The picking nozzle according to Figs. 2 and 3 consists of two members inserted one into the other, namely of an inner conical member 31 and an outer cylindrical member or body 33, the two members being connected together into one unit by a cap 32. The body 33 of the nozzle has a conical recess, the wall of which is provided with longitudinal grooves 40 between the corresponding tooth-like ribs. The apex of the cone 31, having a longitudinal axial channel 42, is positioned exactly in the axis of the body 33 and of a cylinder 34, inserted into the body 33 and mounted for sliding movement in a guide 35 in the body 33. The cylindrical member 34 is carried out as a hollow piston, biassed against the inner conical member 31 by a helical spring 36 of adjustable pressure, said spring bearing against a cap nut 37, adapted to be screwed to any desired position on the screw thread on the body 33. The cylindrical member 34 rests with its seat 43 against a conical tapered inner portion of the member 31 in a way similar to a valve, i. e. is seated on any axial protruding apex portion of the conical member 31. Upon displacement of the cylindrical member 34 of the nozzle in the direction of the arrow, shown in the drawing, i. e. in a direction from the conical member 31, a gap is formed between the said two parts, the gap having the shape of a conical ring or annulus 41, the dimensions of which increase with the further movement of the cylindrical body. A port 38 is provided in the cap 32 of the nozzle for the entry of liquid from the pump into the circular space 39, communicating through a series of channels 40 described above, with an annular space 41. The axial channel 42 serves to guide the weft thread.

The nozzle just described operates as follows:

Liquid from the pump is supplied through the pipe 30 and through the port 38 into the circular space 39 and further through the channels 40 into the annular space 41. When the pressure of liquid in this space exceeds the pressure of the spring 36, the cylindrical member 34 of the nozzle is moved in the guide 35 in a way similar to a piston, in the direction of the arrow, against the pressure of the spring 36 and the pressure liquid flows through the now free annular gap 41 in the seat 43, in the shape of a jet, into the center of which the weft thread (not shown) is fed through the channel 42, said weft being then entrained by the jet of liquid and passed through the shed.
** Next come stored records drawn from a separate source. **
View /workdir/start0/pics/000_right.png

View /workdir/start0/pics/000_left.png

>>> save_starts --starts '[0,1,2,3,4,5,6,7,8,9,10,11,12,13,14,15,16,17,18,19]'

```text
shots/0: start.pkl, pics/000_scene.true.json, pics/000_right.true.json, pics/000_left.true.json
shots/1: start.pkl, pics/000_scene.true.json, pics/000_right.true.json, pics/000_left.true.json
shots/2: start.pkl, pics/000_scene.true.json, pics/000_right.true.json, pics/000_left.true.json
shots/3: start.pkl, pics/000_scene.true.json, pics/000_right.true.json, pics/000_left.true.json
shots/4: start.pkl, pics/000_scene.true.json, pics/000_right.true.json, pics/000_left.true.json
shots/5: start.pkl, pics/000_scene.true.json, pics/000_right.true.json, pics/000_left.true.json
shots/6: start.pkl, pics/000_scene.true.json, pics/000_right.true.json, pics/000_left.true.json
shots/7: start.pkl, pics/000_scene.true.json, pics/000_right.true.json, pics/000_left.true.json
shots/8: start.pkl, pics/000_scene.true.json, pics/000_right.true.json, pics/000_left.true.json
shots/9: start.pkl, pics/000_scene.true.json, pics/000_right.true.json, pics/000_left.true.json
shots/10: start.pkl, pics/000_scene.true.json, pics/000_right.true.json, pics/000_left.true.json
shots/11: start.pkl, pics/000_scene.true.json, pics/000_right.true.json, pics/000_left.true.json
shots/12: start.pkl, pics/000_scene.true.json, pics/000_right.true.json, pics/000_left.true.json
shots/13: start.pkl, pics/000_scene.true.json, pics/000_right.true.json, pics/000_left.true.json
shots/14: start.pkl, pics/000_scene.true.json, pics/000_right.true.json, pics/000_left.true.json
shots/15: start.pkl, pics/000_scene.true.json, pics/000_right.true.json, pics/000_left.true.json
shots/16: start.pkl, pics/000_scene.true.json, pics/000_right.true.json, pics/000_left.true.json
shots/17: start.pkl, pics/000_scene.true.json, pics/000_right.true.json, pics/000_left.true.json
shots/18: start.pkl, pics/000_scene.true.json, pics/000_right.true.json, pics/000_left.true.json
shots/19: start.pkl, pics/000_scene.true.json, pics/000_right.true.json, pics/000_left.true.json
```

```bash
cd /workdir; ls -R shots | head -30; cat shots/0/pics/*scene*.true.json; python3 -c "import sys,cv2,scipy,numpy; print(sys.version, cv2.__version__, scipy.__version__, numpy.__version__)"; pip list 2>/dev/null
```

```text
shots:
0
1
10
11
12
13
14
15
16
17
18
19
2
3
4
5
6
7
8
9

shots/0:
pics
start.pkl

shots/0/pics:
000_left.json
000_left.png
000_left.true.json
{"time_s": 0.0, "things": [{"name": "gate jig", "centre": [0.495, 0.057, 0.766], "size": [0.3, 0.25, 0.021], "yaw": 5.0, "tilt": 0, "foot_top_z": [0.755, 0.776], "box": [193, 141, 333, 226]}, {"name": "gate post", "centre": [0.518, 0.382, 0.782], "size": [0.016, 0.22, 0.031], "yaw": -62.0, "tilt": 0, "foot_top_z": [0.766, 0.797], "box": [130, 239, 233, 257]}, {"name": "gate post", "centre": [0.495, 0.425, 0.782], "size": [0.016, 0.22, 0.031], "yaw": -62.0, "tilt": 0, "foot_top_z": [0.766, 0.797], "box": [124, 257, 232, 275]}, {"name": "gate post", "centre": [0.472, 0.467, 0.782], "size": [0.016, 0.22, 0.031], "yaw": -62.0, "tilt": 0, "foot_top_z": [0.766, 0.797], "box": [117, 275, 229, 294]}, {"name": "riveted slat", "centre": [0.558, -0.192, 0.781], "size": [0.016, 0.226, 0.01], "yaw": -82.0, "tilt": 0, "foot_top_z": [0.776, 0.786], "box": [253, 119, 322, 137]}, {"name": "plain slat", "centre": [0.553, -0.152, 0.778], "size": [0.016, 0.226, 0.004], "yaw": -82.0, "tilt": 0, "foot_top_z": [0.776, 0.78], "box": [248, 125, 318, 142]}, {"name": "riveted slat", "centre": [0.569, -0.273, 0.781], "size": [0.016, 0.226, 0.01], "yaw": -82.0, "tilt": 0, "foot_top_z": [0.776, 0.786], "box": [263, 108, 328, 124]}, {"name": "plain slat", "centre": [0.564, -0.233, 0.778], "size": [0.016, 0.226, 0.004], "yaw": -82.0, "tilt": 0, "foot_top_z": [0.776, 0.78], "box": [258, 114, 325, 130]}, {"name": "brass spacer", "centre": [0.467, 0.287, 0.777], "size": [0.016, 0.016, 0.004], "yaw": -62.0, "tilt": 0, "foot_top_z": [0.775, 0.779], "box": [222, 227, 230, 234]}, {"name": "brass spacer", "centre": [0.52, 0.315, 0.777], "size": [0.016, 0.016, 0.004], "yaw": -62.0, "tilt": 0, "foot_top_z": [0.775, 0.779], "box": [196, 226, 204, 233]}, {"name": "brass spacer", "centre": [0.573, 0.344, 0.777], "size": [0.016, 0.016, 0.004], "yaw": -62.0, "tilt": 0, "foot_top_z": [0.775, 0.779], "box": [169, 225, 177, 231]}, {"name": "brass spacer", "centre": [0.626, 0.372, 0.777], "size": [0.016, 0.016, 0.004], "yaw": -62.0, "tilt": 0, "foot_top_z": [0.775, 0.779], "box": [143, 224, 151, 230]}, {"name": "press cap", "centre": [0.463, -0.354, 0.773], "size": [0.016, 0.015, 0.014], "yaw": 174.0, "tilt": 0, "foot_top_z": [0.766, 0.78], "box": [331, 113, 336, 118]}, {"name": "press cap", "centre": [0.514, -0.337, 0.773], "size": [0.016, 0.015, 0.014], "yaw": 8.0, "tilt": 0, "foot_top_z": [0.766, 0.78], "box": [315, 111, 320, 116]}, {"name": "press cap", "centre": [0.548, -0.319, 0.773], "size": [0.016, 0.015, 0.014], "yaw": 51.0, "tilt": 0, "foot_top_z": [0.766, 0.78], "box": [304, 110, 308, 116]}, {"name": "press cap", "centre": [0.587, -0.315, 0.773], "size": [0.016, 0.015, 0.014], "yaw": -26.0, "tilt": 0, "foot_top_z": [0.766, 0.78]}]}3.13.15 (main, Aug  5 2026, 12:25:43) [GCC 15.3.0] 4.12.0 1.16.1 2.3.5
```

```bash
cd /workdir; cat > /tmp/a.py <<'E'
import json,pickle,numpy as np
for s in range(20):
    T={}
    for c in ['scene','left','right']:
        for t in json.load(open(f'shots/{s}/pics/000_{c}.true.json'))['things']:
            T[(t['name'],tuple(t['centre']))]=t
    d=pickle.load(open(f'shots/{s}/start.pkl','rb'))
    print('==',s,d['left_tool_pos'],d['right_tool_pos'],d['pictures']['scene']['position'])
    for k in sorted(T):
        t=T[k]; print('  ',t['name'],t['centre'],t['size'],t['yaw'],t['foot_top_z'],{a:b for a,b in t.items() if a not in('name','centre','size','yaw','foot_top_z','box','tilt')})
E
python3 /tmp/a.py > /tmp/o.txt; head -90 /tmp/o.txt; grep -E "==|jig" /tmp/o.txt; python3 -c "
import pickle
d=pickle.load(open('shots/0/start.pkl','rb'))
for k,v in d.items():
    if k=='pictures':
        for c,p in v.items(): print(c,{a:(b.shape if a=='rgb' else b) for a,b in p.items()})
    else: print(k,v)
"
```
The arrangement of the nozzle as described above is advantageous for the operation of a weaving loom in particular since it facilitates the threading of the weft into the nozzle, considering the path along which the weft is fed to the mouth ofthe nozzle being very short. It is further advantageous that the remaining portion of the weft, protruding from the nozzle after completion of the picking, weaving in and cutting operations, is guided by the edge of the discharge orifice in the cap nut 37 in a position near the axis of the jet, projected from the nozzle, which facilitates the engagement of the weft by the liquid.

We claim:

A nozzle for nozzle operated weaving looms wherein the weft thread is propelled through the shed by a jet of liquid, comprising a stationary inner member provided with a guiding channel for the passage of the weft thread and with conically arranged channels for the discharged liquid; a movable member constituting the mouth of the nozzle and having the shape of a hollow piston with a conical recess; a conical projection on said inner member, adapted to be engaged by said conical recess in said movable member; and a spring of adjustable pressure urging said movable member into engagement with said inner member.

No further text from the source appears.